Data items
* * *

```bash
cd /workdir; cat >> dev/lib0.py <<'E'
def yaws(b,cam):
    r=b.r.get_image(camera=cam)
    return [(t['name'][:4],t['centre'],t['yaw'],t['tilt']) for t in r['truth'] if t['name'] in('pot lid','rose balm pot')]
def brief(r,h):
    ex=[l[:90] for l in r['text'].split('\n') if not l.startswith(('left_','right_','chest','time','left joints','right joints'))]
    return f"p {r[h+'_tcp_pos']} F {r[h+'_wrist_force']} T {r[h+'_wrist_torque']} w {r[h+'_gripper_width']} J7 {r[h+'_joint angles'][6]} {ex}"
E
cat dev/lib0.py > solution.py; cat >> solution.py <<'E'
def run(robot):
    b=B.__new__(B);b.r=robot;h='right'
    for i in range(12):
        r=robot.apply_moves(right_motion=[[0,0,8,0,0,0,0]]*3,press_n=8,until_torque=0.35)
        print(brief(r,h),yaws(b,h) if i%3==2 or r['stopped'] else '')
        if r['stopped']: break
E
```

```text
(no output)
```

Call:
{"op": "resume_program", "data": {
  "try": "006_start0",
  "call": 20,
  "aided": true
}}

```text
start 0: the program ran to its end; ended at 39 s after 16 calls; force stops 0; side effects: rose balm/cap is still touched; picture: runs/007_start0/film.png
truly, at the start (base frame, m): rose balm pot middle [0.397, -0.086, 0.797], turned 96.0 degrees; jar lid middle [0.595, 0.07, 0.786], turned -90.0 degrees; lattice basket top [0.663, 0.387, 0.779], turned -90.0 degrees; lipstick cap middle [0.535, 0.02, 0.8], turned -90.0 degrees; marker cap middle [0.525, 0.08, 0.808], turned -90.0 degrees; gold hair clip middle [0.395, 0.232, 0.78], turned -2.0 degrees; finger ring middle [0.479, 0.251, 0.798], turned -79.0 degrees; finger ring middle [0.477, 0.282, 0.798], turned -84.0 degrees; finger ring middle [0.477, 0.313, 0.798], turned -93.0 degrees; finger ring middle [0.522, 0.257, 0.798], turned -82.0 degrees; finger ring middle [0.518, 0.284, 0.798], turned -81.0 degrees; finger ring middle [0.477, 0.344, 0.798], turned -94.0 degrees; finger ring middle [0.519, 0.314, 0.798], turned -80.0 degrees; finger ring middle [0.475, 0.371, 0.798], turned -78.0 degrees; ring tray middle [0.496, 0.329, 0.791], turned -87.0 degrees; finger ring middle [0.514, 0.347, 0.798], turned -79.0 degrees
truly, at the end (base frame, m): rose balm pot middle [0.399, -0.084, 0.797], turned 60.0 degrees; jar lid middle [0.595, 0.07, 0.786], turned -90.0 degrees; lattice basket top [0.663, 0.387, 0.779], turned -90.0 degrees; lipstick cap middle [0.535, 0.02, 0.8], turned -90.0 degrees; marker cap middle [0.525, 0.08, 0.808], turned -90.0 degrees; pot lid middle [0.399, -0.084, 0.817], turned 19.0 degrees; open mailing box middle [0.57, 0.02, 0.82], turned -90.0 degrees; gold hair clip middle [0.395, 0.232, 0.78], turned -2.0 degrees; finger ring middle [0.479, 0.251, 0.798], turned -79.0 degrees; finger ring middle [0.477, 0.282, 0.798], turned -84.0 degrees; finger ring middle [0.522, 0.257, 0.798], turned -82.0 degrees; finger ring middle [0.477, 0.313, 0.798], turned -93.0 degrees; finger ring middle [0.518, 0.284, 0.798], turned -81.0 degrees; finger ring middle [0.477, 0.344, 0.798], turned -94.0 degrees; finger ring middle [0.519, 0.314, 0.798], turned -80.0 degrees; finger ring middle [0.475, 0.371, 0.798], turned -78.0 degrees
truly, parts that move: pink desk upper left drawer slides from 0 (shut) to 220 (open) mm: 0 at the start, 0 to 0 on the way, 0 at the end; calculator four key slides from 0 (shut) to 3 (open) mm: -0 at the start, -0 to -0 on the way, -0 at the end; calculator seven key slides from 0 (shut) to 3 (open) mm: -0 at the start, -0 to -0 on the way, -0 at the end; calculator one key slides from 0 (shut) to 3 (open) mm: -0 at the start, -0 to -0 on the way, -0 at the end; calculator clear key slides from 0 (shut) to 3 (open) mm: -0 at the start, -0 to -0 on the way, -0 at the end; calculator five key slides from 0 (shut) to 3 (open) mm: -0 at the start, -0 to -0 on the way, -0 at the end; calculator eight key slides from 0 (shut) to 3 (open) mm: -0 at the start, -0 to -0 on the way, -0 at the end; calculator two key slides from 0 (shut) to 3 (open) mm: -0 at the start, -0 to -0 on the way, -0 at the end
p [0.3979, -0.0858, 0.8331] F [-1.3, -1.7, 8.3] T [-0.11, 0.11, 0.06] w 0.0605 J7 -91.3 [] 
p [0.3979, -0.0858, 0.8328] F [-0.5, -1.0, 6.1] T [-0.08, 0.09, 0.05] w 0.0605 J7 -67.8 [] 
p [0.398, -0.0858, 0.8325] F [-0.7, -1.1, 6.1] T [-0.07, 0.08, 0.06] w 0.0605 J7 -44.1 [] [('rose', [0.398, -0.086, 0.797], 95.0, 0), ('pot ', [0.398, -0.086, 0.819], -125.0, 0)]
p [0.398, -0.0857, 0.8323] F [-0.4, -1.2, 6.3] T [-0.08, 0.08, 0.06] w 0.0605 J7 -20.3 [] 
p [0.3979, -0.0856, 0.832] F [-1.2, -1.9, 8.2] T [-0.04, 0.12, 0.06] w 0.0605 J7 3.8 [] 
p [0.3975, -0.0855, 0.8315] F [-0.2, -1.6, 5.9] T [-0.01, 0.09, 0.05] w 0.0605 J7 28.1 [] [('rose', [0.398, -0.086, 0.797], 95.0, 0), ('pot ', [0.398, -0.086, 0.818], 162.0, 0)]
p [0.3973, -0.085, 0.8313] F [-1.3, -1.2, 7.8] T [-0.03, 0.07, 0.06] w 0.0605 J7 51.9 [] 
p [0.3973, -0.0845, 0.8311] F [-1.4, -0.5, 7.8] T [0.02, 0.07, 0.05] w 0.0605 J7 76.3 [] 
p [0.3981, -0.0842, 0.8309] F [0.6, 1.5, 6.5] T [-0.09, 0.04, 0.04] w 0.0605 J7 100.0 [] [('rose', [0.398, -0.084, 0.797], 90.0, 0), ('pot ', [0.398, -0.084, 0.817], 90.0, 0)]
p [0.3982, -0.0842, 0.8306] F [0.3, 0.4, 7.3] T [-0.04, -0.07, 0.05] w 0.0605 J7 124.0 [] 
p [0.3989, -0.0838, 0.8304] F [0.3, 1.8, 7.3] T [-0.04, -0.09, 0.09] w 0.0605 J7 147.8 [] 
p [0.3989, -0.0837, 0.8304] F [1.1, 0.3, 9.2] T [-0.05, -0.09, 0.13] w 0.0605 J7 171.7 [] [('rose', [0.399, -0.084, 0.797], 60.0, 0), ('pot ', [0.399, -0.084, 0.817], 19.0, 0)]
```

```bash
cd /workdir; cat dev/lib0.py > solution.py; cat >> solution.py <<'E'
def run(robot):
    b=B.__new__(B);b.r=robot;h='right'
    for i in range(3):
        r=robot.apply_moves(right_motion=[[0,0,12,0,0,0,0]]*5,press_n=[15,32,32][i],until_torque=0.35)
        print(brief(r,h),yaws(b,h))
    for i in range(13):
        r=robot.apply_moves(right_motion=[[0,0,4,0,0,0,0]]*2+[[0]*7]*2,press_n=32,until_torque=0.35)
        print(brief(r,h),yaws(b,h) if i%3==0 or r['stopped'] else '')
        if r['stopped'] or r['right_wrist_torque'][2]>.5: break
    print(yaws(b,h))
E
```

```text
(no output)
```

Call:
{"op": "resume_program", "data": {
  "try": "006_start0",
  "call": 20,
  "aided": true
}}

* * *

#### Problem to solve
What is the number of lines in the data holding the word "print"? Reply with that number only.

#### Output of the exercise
4